Cooles Storytelling mit Insiderwissen kombiniert
Tote schweigen nieSektionsassistentin Cassie Raven ist so gar nicht das, was der geübte Thrillerleser gewohnt ist: die Londonerin mit polnischen Wurzeln ist der neue Star der Gerichtsmedizin, hat Piercings, Tattoos und ...
Sektionsassistentin Cassie Raven ist so gar nicht das, was der geübte Thrillerleser gewohnt ist: die Londonerin mit polnischen Wurzeln ist der neue Star der Gerichtsmedizin, hat Piercings, Tattoos und redet mit den Toten. Und trifft damit voll ins Schwarze. Eben weil sie so erfrischend anders ist, hat sie sich in mein Herz geschlichen. Irgendwie hat sie mich an die exzentrische und unkonventionelle Abby aus »Navy CIS« erinnert.
Der neue Pathologe ist genau das Gegenteil von ihr: geschniegelt, mit Anzug und ziemlich eingebildet. Cassie findet ihn auf Anhieb unsympathisch - und ich auch. Gelingt es den beiden trotzdem, ein angenehmes Arbeitsklima zu schaffen? Es war auf jeden Fall spannend, das berufliche Techtelmechtel zwischen ihnen mitzuverfolgen.
Auch der Fall hat es ordentlich in sich. Als Cassie ihre erste „bekannte Leiche“ auf den Tisch bekommt, ist sie zuerst erschrocken. Es ist Mrs. E. - eine Lehrerin, die Cassie damals aus den Sumpf geholt und zum Abitur überredet hat. Ihr hatte Cassie viel zu verdanken. Und nun liegt die einstige Mentorin tot auf ihrem Sektionstisch. Die Todesursache ist unklar; es wird zunächst vermutet, dass Mrs. E. alkoholisiert in der Wanne ertrunken ist. Aber Cassie kann und will das nicht glauben und beginnt nachzuforschen.

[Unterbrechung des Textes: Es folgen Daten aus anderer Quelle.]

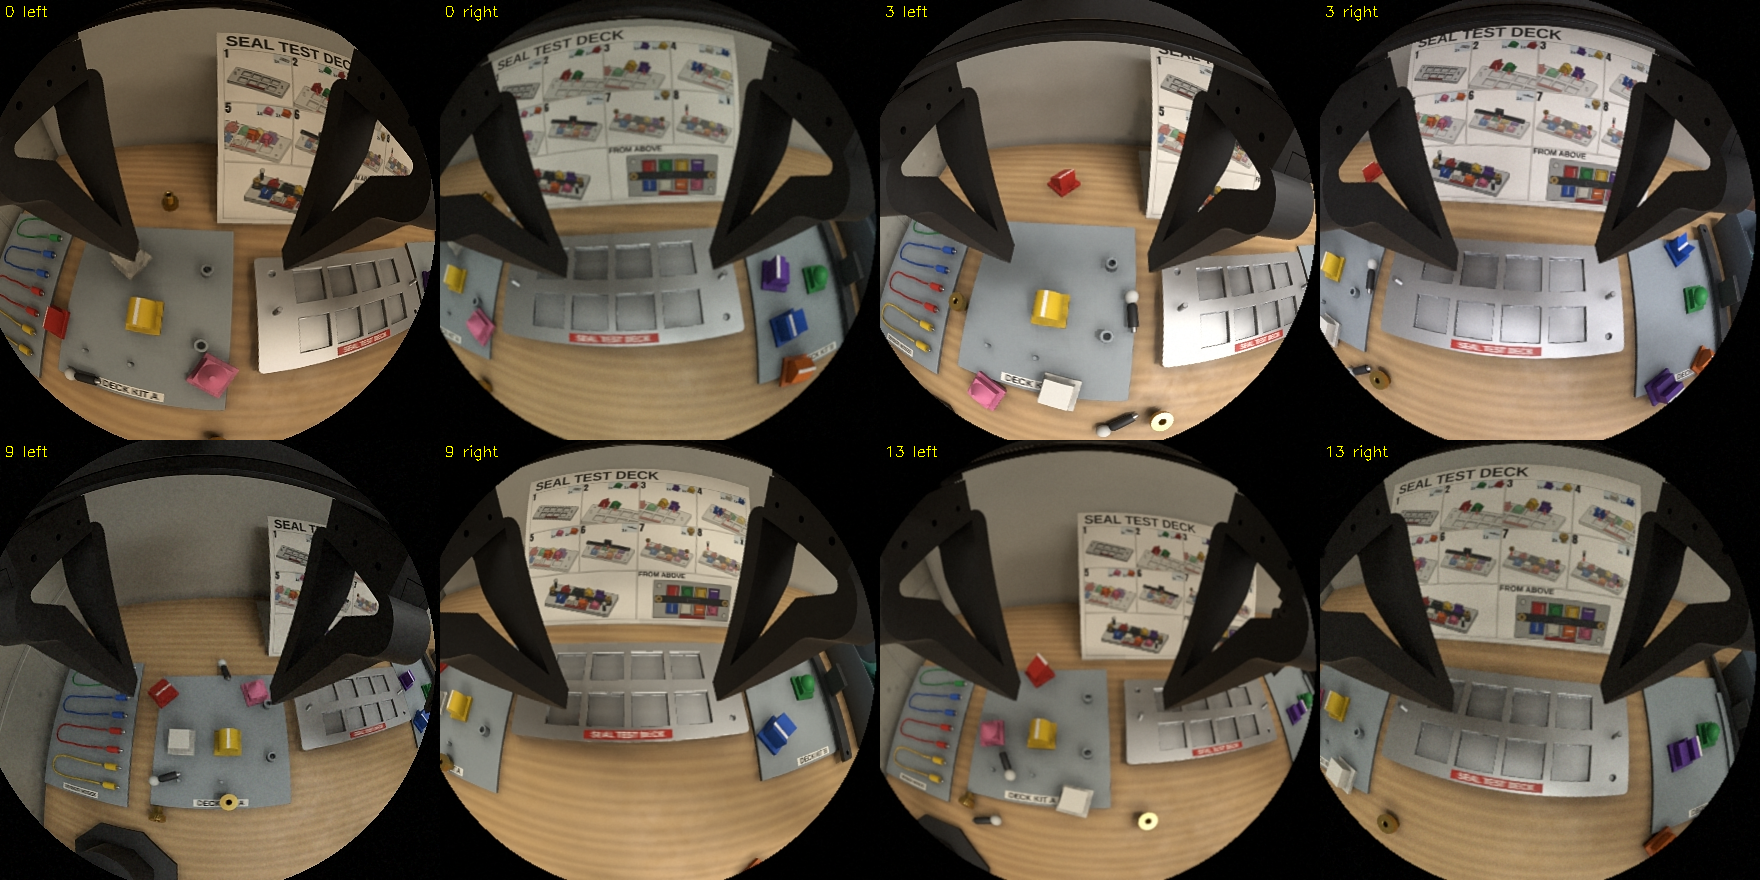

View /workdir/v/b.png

Zitat: Jetzt beugte sich Cassie zu ihr herab, während sie vorgab, den Rücken der Frau nach Hämatomen abzutasten, und flüsterte: „Wir finden raus, was mit ihnen passiert ist, Mrs. E.“
Als eine Leiche in der Pathologie verschwindet, greift eine weitere Figur ins Geschehen ein: DS Phyllida Flyte. Sie und Cassie sind völlig unterschiedliche Charaktere, was zu zwischenmenschlichen Spannungen führt. Letztendlich machen sie die Story in meinen Augen aber erst authentisch, denn im realen Berufsleben ist auch nicht alles Friede, Freude, Eierkuchen. Man versteht sich nicht zwangsläufig mit jedem Kollegen, das ist doch völlig normal.
Der Schreibstil der Autorin entwickelt einen gewissen Sog und lässt sich locker lesen. Man driftet gänzlich ab und kann sich super in die Story einfinden. Ohne Schnörkel, ohne Ausschweifungen, einfach auf den Punkt gebracht.
Persönliches Fazit: „Tote schweigen nie“ ist der Auftakt zu einer neuen Forensik-Thriller-Reihe von A. K. Turner. Mir hat dieser erste Teil unglaublich gut gefallen, insbesondere der Hauptprotagonistin wegen, die absolut nicht ins klassische Bild einer Ermittlerin oder Rechtsmedizinerin passt. Hier wurde gut konstruiertes Storytelling mit coolem Insiderwissen kombiniert. Unbedingt lesen!